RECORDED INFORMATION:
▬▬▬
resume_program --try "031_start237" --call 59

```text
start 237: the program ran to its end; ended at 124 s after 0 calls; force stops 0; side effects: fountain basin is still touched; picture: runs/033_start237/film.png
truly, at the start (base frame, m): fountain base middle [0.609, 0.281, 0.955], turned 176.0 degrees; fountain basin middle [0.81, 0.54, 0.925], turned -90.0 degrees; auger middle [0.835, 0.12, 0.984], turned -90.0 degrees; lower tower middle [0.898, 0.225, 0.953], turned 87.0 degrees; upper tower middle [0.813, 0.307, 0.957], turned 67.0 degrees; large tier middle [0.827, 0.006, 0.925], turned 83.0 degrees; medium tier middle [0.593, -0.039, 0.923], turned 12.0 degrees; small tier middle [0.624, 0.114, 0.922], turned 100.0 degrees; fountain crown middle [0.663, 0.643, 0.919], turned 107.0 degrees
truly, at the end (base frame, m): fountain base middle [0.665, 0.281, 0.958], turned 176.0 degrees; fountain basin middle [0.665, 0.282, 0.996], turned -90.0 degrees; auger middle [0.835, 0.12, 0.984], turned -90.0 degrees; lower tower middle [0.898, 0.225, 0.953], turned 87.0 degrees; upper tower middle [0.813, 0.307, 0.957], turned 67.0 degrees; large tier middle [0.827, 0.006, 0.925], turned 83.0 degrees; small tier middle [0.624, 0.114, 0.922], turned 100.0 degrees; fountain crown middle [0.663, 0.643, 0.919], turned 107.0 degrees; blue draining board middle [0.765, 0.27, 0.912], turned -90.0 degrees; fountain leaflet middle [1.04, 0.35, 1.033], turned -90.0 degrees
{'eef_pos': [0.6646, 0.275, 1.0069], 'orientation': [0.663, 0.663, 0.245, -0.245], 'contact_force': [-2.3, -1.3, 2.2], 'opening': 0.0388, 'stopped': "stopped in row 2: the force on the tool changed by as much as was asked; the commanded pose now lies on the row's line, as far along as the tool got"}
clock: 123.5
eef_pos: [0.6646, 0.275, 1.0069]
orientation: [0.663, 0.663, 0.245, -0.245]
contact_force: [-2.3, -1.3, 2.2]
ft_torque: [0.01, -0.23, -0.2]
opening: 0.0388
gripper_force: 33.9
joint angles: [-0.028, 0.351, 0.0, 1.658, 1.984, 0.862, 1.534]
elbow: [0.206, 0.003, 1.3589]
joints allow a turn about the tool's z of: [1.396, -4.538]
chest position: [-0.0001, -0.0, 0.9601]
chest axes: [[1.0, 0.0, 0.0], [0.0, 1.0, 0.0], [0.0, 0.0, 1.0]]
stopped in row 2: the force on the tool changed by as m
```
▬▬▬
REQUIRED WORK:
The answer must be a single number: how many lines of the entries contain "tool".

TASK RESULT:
3